La nave nadaba en una luz amarilla acuosa. Una vieja babushka encorvada estaba de pie contra la pared del fondo con un par de gafas de hombre apoyados a mitad de camino en su nariz. Cerca del altar, sobre el piso de madera inmaculado, estaba arrodillado Alexei, frágil y canoso, con una larga barba irregular y rala. Su vista hizo retroceder a Propenko atrás en el tiempo. Estaba en una humilde iglesia de madera, destruida ya hacía mucho tiempo, en el sector de la ciudad llamado Makeyevka, y como siempre ocurría los domingos en aquellos años, la iglesia estaba llena de mujeres cuyos hijos y maridos habían muerto en la guerra. En los últimos meses, su abuela materna, antes de que perdiera la capacidad de caminar y se viera forzada a reducir sus impulsos religiosos a una simple lectura de la Biblia y a discursos no tan tranquilos a la hora de cenar, había empezado a llevarlo con ella a la iglesia. Tenía cinco o seis años, y lo que más recordaba era el sacerdote barbudo, alto como un gigante, que decía todo con una voz muy fuerte y profunda, e insistía en desaparecer por una puerta detrás del altar. Su abuela le había dicho que más allá de esa puerta había una habitación donde Isus Khristos, que era Dios, siempre cuidaba a Sergei, noche y día, y el día que muriera lo besaría y lo tendría en sus brazos, muchos, muchos años después en el futuro.

El joven Sergei no comprendía cómo Isus Khristos podía vigilarlo noche y día desde esa habitación de atrás, ni cómo su tío y todas las otras personas que habían muerto en la guerra entraban ahí detrás del altar.
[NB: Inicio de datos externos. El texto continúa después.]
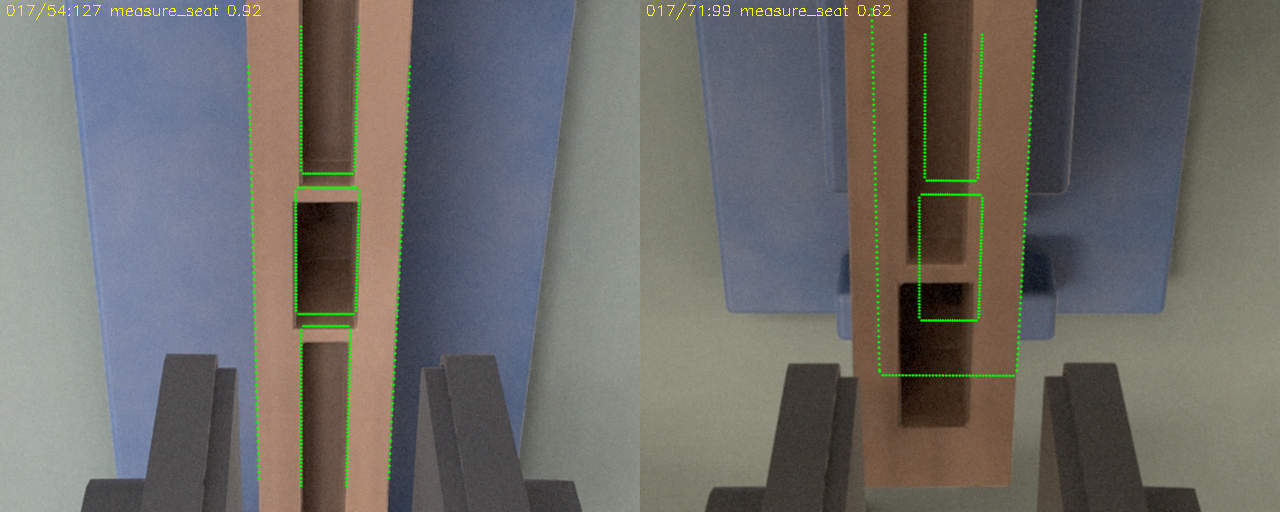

Pero cada vez que el sacerdote abría la puerta para entrar o salir, se estiraba hacia adelante para ver ese lugar atestado y misterioso. Una vez, hasta se soltó de la mano de su madre y se escabulló hasta la pared lateral, en busca de un ángulo mejor, y una de las viejas babushki lo agarró y blandió un dedo frente a su cara y le sacudió un hombro hasta que lloró.

Lydia le tiraba del codo, y él avanzó con timidez, con sus zapatos que hacían demasiado ruido sobre la madera pinta, sin una mancha. Ella se arrodilló a un metro más o menos, a la derecha de Alexei, y Propenko se unió a ella, con una rápida mirada hacia el cura. Los raspones de su rodilla le dolieron contra el suelo duro, un recuerdo de Vostok Oeste, y experimentó un temor pasajero de que, al arrodillarse aquí con su hija, quizás estuviera desempeñando un papel más ante ella o apuntalando todavía otro edificio que ocuparía el lugar del que acababa de abandonar. Pero juntó las manos e inclinó la cabeza y ofreció algo muy parecido a una plegaria: por Raisa y Lydia y Marya Petrovna. Por él mismo. Por Antón Antonovich. Por la liberación final de la Madre Rusia.